In all your hot-brained madness, you were right.

We didn’t understand. It seemed to us

You’d lost your mind, but we had lost our sight.

All we could see was the sun and choking dust

Blinding us to your suffering. While night

Alone stands guard, your sword and armour rust. 

Our sadness cannot salve, cannot enhance

Your last adventure, your last broken lance.


II

Tirant lo Blanch would forgive us your death

Finding a way to make it seem splendid

The Golden Ass brays out all magic breath

Giants populate the hills attended

By whirling white circles, a shibboleth

Challenge rings out as vast arms descended.

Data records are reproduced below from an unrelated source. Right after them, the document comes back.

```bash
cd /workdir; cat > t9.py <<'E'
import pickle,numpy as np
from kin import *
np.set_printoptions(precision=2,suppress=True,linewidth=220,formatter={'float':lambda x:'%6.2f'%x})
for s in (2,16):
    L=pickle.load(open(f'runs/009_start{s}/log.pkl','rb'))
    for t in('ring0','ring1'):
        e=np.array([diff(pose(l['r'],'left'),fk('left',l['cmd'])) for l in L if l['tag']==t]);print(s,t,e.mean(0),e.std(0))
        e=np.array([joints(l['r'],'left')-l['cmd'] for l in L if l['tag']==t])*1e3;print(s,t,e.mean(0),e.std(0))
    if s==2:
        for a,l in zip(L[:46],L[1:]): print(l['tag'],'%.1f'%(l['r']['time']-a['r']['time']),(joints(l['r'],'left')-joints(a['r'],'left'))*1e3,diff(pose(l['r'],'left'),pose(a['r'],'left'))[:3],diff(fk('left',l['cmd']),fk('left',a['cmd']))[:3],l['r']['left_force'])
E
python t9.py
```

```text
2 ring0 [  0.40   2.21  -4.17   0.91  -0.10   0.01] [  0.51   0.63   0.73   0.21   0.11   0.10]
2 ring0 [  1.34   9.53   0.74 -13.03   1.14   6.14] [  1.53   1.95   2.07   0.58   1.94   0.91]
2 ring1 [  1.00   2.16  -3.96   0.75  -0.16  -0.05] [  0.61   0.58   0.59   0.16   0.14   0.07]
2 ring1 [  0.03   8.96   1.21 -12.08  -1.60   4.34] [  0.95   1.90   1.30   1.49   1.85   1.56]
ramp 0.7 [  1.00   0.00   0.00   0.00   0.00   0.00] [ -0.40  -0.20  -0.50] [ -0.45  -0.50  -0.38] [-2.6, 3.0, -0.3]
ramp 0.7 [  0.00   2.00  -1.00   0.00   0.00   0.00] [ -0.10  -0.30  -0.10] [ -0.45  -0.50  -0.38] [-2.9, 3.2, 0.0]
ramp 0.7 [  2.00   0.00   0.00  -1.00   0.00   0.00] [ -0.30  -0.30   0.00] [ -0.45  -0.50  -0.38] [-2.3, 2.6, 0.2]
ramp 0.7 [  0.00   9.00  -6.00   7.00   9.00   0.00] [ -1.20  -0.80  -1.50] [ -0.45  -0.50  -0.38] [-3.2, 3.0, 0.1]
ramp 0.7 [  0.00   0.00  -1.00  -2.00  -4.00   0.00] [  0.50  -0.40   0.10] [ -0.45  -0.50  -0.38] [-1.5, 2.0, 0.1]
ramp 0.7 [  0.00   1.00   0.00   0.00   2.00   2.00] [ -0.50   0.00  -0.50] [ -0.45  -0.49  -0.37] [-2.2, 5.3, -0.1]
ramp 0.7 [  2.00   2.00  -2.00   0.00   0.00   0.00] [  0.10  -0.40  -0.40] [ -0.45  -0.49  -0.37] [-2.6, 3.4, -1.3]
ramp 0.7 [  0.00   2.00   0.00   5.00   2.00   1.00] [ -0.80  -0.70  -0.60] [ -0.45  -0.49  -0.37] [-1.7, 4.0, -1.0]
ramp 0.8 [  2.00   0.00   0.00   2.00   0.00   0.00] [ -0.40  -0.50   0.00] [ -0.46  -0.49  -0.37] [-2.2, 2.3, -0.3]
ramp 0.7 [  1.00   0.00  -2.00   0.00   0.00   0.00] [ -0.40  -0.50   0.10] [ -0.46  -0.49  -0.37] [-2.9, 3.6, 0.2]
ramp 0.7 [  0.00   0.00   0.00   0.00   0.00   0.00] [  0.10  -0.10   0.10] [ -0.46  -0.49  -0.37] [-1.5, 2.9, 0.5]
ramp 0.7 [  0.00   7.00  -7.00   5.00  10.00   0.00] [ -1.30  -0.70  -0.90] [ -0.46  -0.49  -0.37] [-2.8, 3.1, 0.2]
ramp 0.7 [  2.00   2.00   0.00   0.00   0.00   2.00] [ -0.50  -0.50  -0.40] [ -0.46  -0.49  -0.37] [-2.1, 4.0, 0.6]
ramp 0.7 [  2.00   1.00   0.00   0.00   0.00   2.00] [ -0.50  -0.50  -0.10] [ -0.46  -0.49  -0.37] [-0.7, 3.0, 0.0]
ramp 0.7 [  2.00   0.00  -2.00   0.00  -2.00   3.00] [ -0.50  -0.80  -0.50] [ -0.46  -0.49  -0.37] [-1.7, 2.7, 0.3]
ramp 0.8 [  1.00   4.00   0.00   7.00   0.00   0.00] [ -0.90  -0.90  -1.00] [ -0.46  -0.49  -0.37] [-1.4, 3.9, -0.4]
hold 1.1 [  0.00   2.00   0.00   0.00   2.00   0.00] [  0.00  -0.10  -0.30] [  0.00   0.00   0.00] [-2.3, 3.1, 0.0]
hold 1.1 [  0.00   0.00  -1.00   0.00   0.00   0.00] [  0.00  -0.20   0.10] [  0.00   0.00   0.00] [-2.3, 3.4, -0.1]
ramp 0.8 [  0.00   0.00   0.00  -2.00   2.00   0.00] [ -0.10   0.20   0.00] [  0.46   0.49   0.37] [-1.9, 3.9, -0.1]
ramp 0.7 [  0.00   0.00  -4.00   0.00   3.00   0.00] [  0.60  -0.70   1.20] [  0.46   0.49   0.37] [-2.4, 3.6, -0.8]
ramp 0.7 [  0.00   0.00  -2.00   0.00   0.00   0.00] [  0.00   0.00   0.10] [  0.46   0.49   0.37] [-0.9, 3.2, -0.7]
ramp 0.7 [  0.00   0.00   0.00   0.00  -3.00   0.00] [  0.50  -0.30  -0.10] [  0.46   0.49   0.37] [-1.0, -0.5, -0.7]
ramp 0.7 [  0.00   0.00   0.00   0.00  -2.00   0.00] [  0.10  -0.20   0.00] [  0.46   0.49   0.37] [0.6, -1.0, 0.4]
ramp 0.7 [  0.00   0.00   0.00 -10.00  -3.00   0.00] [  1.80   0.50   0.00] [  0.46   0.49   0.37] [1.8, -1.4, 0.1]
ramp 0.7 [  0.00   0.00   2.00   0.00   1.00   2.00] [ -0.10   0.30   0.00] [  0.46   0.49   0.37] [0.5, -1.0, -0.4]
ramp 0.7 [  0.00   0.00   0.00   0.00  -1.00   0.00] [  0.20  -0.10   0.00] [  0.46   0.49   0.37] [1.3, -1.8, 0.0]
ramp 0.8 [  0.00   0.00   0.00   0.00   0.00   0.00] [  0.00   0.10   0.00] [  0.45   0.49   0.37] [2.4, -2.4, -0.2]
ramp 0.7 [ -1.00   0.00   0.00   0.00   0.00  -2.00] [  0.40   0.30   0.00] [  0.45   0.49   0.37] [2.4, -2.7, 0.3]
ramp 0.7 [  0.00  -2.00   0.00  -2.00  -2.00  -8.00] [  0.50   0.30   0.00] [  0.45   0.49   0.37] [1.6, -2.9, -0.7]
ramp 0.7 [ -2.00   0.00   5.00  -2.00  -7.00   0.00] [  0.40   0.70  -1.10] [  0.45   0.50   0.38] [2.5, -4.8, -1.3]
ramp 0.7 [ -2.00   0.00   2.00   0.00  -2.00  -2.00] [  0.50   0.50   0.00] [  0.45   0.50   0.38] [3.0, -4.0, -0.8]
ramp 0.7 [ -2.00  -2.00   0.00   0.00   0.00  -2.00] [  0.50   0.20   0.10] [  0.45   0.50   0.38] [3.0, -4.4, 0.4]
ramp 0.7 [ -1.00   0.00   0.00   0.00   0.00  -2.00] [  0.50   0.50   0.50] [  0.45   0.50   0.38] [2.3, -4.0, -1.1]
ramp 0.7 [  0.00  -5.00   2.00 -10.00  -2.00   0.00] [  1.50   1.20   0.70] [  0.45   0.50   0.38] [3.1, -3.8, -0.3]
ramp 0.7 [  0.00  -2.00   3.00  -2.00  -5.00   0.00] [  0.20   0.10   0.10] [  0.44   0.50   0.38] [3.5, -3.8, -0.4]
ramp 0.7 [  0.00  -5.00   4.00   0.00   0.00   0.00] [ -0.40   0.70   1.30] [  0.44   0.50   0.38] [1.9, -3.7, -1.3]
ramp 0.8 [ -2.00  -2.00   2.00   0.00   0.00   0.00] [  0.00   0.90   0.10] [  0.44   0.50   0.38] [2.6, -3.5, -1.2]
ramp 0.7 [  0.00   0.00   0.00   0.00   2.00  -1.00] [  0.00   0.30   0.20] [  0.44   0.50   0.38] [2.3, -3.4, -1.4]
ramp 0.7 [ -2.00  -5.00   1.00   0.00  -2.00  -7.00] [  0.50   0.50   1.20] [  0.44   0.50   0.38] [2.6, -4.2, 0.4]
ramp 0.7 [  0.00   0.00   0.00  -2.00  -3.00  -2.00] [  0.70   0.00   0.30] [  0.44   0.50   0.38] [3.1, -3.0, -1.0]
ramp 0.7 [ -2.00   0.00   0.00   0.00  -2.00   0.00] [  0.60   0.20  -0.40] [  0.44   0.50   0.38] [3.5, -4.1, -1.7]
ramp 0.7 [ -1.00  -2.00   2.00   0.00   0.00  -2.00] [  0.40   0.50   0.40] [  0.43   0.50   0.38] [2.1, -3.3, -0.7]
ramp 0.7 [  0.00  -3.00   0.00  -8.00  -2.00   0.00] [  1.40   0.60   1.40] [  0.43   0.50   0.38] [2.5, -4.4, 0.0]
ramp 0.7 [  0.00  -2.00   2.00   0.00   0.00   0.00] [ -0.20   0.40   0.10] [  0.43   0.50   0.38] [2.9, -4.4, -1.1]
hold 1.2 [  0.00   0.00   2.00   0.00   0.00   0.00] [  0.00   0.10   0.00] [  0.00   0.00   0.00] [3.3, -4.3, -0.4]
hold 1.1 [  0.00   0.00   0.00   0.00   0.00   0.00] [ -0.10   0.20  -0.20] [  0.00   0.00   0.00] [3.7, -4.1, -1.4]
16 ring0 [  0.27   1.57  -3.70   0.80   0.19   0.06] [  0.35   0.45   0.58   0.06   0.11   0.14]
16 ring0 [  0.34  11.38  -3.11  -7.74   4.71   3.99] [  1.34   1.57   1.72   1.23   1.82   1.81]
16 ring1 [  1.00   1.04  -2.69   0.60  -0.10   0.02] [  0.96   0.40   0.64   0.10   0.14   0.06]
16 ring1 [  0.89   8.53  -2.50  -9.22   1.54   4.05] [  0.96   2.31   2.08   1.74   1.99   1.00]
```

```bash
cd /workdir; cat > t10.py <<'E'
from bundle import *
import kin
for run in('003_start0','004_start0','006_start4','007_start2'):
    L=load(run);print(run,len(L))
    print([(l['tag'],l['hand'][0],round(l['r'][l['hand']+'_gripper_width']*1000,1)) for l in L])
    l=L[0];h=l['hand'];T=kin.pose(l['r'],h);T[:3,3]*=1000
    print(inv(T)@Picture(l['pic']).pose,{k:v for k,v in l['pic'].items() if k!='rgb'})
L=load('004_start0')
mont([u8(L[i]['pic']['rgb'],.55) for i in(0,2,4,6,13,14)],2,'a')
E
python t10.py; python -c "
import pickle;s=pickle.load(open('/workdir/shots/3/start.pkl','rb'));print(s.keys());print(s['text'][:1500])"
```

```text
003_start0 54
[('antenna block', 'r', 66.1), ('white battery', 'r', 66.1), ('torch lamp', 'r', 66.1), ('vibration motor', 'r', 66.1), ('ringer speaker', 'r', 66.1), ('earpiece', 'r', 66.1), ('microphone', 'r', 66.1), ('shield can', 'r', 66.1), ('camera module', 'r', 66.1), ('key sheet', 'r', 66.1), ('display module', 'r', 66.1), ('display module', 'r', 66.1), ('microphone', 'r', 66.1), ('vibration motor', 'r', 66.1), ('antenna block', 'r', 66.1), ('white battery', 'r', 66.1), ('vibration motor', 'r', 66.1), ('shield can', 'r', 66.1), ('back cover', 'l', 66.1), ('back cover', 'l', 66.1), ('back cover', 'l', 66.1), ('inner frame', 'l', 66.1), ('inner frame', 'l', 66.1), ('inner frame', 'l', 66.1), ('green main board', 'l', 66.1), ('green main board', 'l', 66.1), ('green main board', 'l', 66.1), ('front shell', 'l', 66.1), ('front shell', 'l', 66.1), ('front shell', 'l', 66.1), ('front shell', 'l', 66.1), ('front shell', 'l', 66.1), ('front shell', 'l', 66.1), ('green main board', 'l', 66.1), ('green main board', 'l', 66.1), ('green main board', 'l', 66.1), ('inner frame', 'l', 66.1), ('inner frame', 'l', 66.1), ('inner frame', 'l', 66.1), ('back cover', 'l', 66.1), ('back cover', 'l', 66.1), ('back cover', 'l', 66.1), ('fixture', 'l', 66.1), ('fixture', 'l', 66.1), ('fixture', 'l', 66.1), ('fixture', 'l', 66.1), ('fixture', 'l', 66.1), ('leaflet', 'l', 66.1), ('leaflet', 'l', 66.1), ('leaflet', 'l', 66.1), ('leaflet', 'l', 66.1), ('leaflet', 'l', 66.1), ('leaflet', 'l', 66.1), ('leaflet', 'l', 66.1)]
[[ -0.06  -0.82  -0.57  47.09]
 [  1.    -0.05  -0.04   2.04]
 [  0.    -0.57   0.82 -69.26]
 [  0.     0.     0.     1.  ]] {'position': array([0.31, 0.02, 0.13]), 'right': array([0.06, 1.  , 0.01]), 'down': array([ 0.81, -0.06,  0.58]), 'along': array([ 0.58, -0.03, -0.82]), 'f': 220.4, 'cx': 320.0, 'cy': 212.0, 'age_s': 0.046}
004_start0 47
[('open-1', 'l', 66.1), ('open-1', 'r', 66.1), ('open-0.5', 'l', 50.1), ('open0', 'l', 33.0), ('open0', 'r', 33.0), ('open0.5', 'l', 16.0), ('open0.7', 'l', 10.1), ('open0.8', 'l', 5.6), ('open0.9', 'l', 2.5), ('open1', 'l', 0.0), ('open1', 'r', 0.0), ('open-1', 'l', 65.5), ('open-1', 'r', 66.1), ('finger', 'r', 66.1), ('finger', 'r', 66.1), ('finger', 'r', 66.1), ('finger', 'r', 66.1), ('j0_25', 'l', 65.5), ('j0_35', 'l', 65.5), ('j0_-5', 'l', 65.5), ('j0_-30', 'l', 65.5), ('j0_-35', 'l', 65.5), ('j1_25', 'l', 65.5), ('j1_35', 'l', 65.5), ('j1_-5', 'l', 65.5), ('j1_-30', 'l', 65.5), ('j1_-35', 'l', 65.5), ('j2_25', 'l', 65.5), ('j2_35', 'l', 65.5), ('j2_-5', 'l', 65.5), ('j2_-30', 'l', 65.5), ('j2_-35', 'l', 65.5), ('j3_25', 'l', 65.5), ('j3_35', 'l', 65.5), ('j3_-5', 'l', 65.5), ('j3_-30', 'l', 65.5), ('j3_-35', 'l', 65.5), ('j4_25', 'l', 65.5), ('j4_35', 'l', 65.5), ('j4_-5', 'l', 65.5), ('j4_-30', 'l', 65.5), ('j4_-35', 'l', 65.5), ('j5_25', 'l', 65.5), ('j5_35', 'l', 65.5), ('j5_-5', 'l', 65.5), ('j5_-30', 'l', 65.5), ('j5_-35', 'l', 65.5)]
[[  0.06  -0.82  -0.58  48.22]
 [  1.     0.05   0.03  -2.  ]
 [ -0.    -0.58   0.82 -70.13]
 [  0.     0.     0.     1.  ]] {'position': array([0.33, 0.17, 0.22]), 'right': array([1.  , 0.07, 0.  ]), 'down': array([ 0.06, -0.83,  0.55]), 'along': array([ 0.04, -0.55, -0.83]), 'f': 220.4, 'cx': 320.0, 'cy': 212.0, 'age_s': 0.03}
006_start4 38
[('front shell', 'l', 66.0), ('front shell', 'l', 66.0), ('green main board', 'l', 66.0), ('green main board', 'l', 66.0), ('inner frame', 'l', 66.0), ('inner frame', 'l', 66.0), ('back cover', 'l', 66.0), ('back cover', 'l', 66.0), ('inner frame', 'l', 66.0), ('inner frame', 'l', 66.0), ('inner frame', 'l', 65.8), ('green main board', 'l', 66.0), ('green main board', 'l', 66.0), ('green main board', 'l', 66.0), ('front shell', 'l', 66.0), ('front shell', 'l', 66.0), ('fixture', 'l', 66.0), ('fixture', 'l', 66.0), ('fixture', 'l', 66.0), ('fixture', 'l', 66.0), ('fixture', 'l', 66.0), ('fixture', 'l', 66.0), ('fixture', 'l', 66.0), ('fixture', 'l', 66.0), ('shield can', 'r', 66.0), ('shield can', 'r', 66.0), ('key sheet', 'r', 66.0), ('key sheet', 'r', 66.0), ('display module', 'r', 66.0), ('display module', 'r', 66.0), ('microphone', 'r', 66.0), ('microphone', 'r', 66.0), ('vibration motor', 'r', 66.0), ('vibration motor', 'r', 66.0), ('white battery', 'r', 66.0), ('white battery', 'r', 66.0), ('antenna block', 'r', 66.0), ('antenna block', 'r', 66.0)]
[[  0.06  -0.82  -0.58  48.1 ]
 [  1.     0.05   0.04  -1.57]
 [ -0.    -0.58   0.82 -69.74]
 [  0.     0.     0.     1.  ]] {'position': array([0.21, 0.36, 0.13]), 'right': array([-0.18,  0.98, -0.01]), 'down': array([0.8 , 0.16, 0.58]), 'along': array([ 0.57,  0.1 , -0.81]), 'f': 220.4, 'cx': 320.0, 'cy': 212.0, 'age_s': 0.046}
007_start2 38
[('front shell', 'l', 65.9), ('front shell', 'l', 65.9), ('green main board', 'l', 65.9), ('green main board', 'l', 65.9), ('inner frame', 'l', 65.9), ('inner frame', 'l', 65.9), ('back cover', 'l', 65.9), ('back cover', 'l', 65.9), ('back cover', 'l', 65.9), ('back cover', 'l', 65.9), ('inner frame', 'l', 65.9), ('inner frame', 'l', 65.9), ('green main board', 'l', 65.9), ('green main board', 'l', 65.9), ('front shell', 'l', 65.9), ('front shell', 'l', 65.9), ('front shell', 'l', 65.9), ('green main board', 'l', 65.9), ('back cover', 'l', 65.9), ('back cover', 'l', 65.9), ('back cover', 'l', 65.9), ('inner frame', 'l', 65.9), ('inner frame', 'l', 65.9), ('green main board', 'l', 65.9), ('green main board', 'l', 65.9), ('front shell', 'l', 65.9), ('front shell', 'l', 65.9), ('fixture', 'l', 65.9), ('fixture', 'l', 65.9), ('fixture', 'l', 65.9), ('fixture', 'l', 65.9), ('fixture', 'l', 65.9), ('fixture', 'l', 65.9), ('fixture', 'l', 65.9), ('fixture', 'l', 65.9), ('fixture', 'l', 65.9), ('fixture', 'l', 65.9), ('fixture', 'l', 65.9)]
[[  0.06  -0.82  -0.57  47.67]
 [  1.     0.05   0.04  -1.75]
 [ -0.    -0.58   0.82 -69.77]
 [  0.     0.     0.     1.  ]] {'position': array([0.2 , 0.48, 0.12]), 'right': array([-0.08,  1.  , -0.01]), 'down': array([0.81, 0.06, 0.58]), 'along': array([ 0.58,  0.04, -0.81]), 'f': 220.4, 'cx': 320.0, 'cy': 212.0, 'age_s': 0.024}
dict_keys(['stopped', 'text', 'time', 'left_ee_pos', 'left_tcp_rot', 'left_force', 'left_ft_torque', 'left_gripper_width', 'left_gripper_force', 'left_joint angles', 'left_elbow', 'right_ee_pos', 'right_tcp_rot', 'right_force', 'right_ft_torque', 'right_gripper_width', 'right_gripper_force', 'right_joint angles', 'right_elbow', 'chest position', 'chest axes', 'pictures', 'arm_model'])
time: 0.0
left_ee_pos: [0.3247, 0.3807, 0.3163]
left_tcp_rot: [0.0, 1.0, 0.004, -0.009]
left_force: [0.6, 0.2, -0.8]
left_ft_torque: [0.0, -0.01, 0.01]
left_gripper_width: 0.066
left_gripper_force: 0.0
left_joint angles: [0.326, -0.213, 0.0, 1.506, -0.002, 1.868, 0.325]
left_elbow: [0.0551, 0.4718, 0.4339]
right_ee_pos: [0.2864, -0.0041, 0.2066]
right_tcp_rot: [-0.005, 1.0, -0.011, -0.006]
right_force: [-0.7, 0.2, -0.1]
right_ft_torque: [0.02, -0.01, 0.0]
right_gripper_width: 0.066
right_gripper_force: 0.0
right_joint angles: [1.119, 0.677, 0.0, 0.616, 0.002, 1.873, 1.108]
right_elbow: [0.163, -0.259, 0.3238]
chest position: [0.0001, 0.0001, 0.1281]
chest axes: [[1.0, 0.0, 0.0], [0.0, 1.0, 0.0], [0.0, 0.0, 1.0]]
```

Enraptured by the giants we have built

We think there are no windmills left to tilt 


III

Years later, when archeologists came, 

Your body lost in changes to the church, 

Your flayed rib and your crippled arm betrayed

Your identity. The barefoot nuns searched 

And ransomed you. An Algiers slaver’s trade

That pulled you from the dark, alive but scorched

By prison’s psychic vortex, to the balm

Of discalced sibilant assuaging psalms

 

IV

And when he came to die, he did not perne, 

Retract, apostatise. Cuirasses rust, 

Released to cobwebs. No longer did he yearn

For combat, but ceded the field to trust.

Cervantes sent him that he might return 

To sanity through madness, light through dust.

With Sancho at his bed we sadly kneel

Praying we know what is and isn’t real.